SELECTED UNAUDITED PRO FORMA CONDENSED COMBINED FINANCIAL DATA

(in Dollars)

 

On June 7, 2018, pursuant to Rule 2.7 of the Takeover Code, Pareteum and Artilium released the Offer Announcement disclosing the terms on which Pareteum intends to make a recommended offer to acquire the issued and to be issued ordinary shares of Artilium in a cash and stock transaction. Under the terms of the Offer, Artilium shareholders will be entitled to receive, for each Artilium ordinary share held by such shareholders, 1.9 pence in cash and 0.1016 new shares of Pareteum common stock.

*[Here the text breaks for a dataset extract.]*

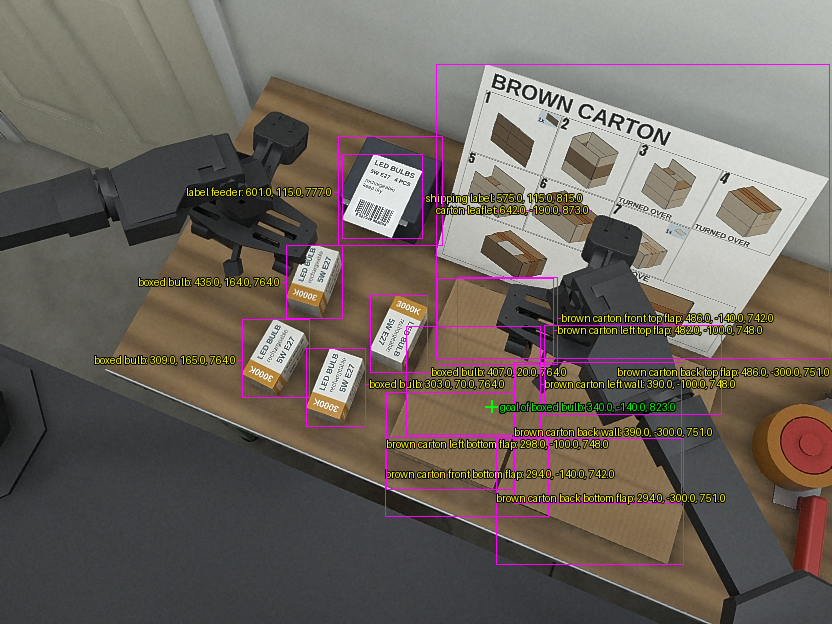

The Acquisition is to be effected by means of a court-sanctioned scheme of arrangement between Artilium and Artilium shareholders under the UK Companies Act 2006, as amended.

 

The following selected unaudited pro forma condensed combined financial data gives effect to the Acquisition,4 which includes adjustments for the following:

 

·the conversion of Artilium’s historical financial statements from Euros to U.S. Dollars;

 

·the conversion of Artilium’s historical financial statements prepared in accordance with International Financial Reporting Standards (“IFRS”) to accounting principles generally accepted in the United States of America (“U.S. GAAP”);

 

·certain reclassifications to conform Artilium’s historical financial statement presentation to Pareteum’s, presentation; and

  

·

transaction costs in connection with the Acquisition.

 

The following selected unaudited pro forma condensed combined financial data are based on and should be read in conjunction with (i) the historical consolidated financial statements of Pareteum and the related notes included in Pareteum’s Annual Report on Form 10-K for the year ended December 31, 2017 which was filed with the SEC on March 30, 2018 and the historical unaudited consolidated financial statements of Pareteum and related notes included in Pareteum’s Quarterly report on Form 10-Q for the period ended March 31, 2018 which was filed with the SEC on May 11, 2018, each of which is incorporated by reference in this document, and (ii) the audited consolidated financial statements of Artilium for the years ended June 30, 2017 and 2016 and the related notes and the unaudited condensed consolidated financial statements of Artilium for each of the nine months ended March 31, 2018 and March 31, 2017, and related notes contained therein.

 

The selected unaudited pro forma condensed combined financial data combines the historical consolidated statements of income of Pareteum and Artilium, giving effect to the Acquisition as if it had been completed on January 1, 2017. The selected unaudited pro forma condensed combined balance sheet data combines the historical condensed combined statements of financial position of Pareteum and Artilium, giving effect to the Acquisition as if it had been completed on March 31, 2018.

 

The historical consolidated financial information has been adjusted in the pro forma financial data to give effect to pro forma events that are (i) directly attributable to the Acquisition, (ii) factually supportable and (iii) with respect to the unaudited pro forma condensed combined statements of income, expected to have a continuing effect on the combined results of Pareteum and Artilium.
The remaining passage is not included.